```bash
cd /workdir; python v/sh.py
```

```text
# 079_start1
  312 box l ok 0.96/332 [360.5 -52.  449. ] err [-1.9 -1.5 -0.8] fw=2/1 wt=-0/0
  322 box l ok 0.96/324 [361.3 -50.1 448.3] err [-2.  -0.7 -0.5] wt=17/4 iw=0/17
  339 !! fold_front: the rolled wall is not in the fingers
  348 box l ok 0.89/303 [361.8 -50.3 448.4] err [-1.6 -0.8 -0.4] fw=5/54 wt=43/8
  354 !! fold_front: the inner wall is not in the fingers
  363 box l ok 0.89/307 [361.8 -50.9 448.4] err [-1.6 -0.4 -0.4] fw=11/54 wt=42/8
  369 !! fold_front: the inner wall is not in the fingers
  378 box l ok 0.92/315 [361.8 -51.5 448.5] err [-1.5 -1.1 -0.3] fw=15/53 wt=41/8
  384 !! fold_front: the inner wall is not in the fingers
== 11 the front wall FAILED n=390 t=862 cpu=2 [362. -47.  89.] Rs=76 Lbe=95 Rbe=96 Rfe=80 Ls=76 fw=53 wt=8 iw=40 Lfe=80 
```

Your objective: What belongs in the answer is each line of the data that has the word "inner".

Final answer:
  354 !! fold_front: the inner wall is not in the fingers
  369 !! fold_front: the inner wall is not in the fingers
  384 !! fold_front: the inner wall is not in the fingers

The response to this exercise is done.